(8) Efficacy of Biological Therapies and Small Molecules in Patients with Refractory Ulcerative Proctitis
Författare/Medförfattare
Serta Kilincalp, Georgios Mavroudis, Nicolaos Papachrysos
Affiliates
Kilincalp S1,2, Mavroudis G1,2, Papachrysos N 1,21 Department of Molecular and Clinical Medicine, Institute of Medicine, University of Gothenburg, Gothenburg Sweden2 Division of Gastroenterology, Department of Medicine, Geriatrics and Emergencies, Sahlgrenska University Hospital/Östra, Västra Götaland County, Gothenburg, Sweden
Abstract
Background: Ulcerative proctitis (UP) is often associated with disabling symptom. Most patients with UP can effectively be treated with conventional therapy. However, some patients, referred to as refractory UP, require advanced therapies (biological agents and small molecules). Evidence regarding the treatment of refractory UP with advanced treatment is scarce due to the systematic exclusion of UP patients from randomized controlled trials.

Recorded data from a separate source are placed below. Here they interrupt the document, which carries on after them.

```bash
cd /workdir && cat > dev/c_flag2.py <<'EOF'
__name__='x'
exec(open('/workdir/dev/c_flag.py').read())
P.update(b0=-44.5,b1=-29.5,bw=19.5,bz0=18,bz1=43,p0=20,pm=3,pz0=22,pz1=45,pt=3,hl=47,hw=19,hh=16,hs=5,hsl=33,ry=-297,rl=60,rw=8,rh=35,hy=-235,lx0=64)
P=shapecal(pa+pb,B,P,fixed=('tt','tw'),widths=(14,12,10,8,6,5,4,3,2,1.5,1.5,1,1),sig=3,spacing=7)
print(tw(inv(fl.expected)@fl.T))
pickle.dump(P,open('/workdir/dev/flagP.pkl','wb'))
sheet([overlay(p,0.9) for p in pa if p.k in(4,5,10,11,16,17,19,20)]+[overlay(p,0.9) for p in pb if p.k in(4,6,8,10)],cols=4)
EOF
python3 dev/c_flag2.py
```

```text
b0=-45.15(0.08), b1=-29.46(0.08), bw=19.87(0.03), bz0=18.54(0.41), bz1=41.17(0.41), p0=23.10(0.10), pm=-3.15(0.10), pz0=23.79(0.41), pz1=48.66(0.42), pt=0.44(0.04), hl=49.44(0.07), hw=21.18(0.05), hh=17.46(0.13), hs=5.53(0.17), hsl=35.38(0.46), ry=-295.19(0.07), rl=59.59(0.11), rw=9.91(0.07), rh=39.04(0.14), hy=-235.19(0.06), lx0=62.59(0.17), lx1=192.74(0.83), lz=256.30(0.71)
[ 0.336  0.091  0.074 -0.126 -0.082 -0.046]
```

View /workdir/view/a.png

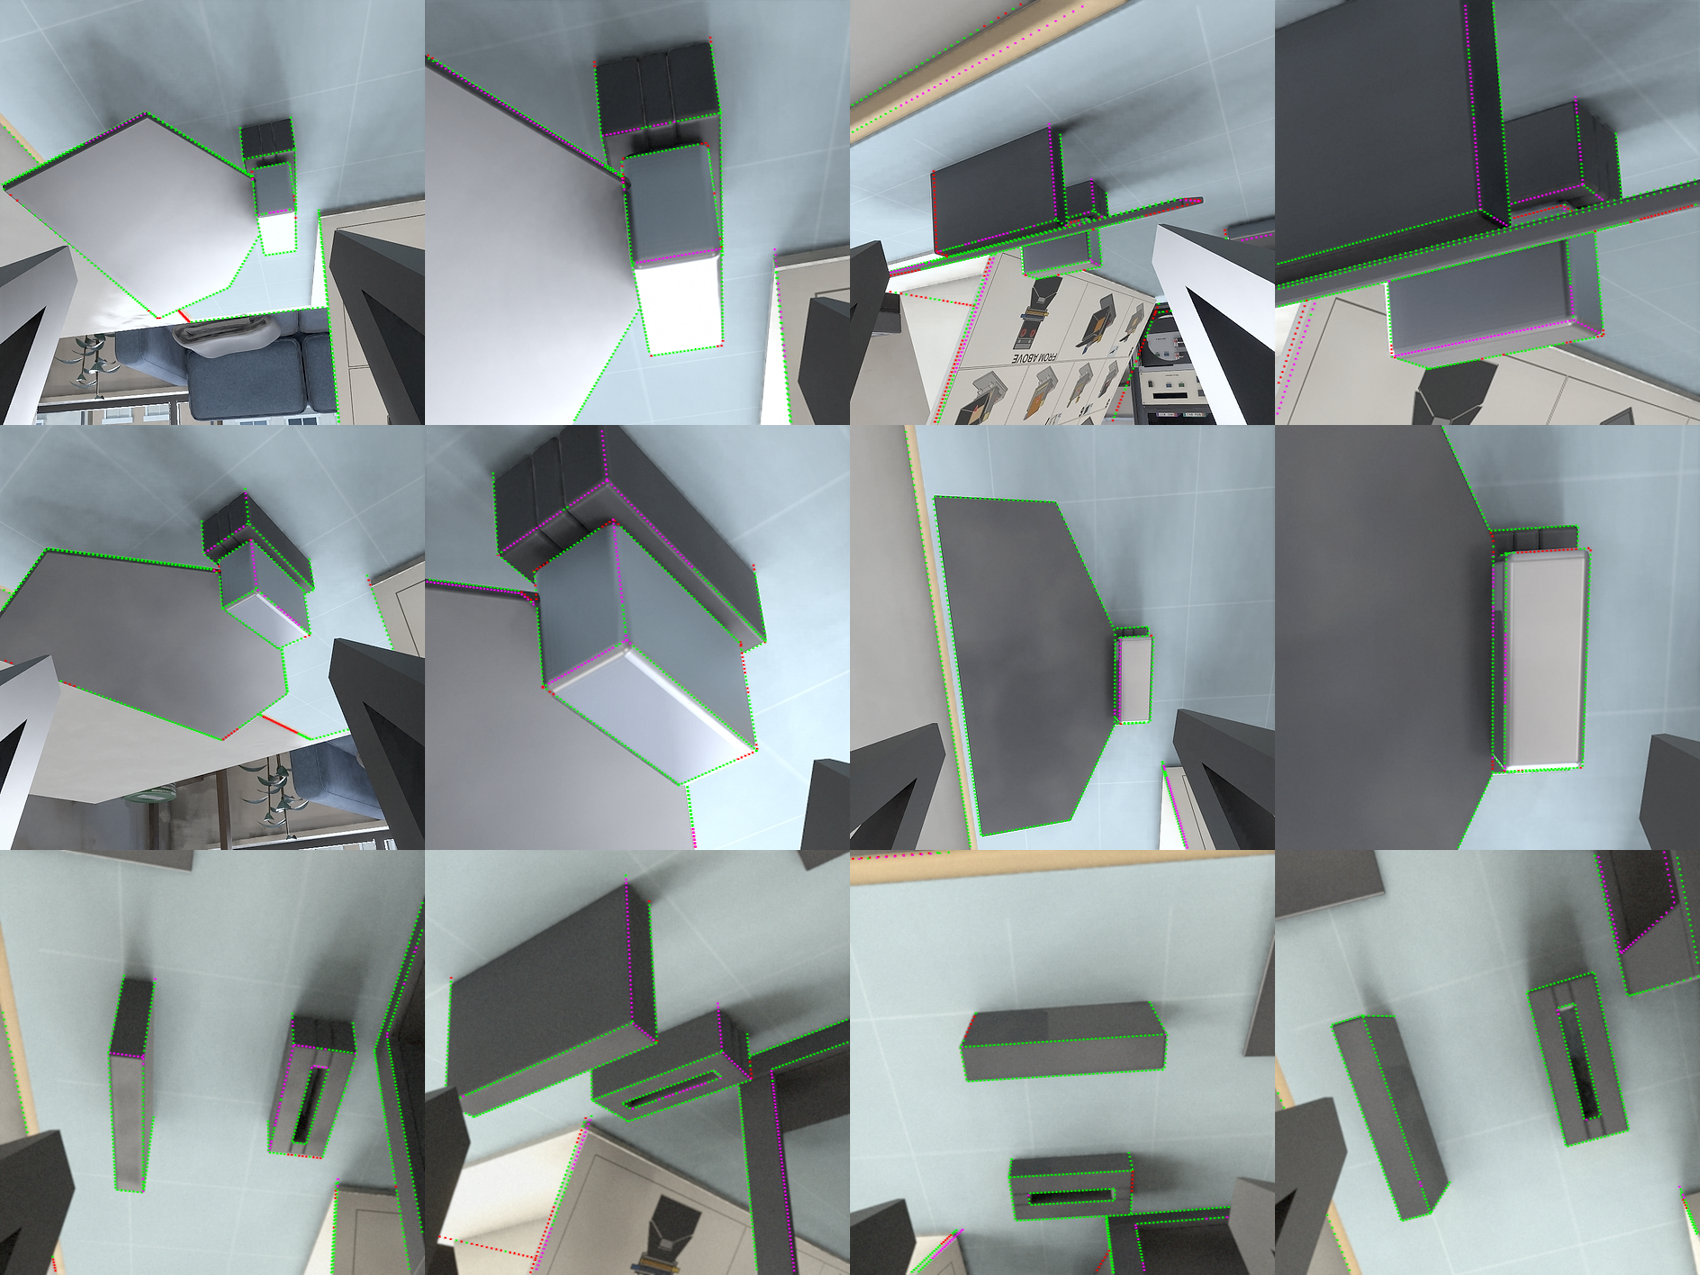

Aim: This study aimed to evaluate the effectiveness of first- and further-line biologics and small-molecule Janus kinase (JAK) inhibitors in refractory UP.
Methods: This is a retrospective cohort study of patients with UP at our referral center between September 2015 and June 2022. The study included adult patients with UP refractory to conventional treatment with a Mayo endoscopic subscore (MES) of ≥ 2 at inclusion before initiating advanced therapy and with a follow-up period of at least 24 weeks. The primary endpoint was corticosteroid-free clinical remission (CSFR) at the last follow-up visit, defined as partial Mayo Score (PMS) ≤2, with rectal bleeding subscore of 0 and no use of any corticosteroids within 90 days before the assessment timepoint. Secondary outcomes included biochemical remission (fecal calprotectin ≤250 μg/g), combined corticosteroid-free clinical and biochemical remission, endoscopic remission (MES of 0), and discontinuation rate.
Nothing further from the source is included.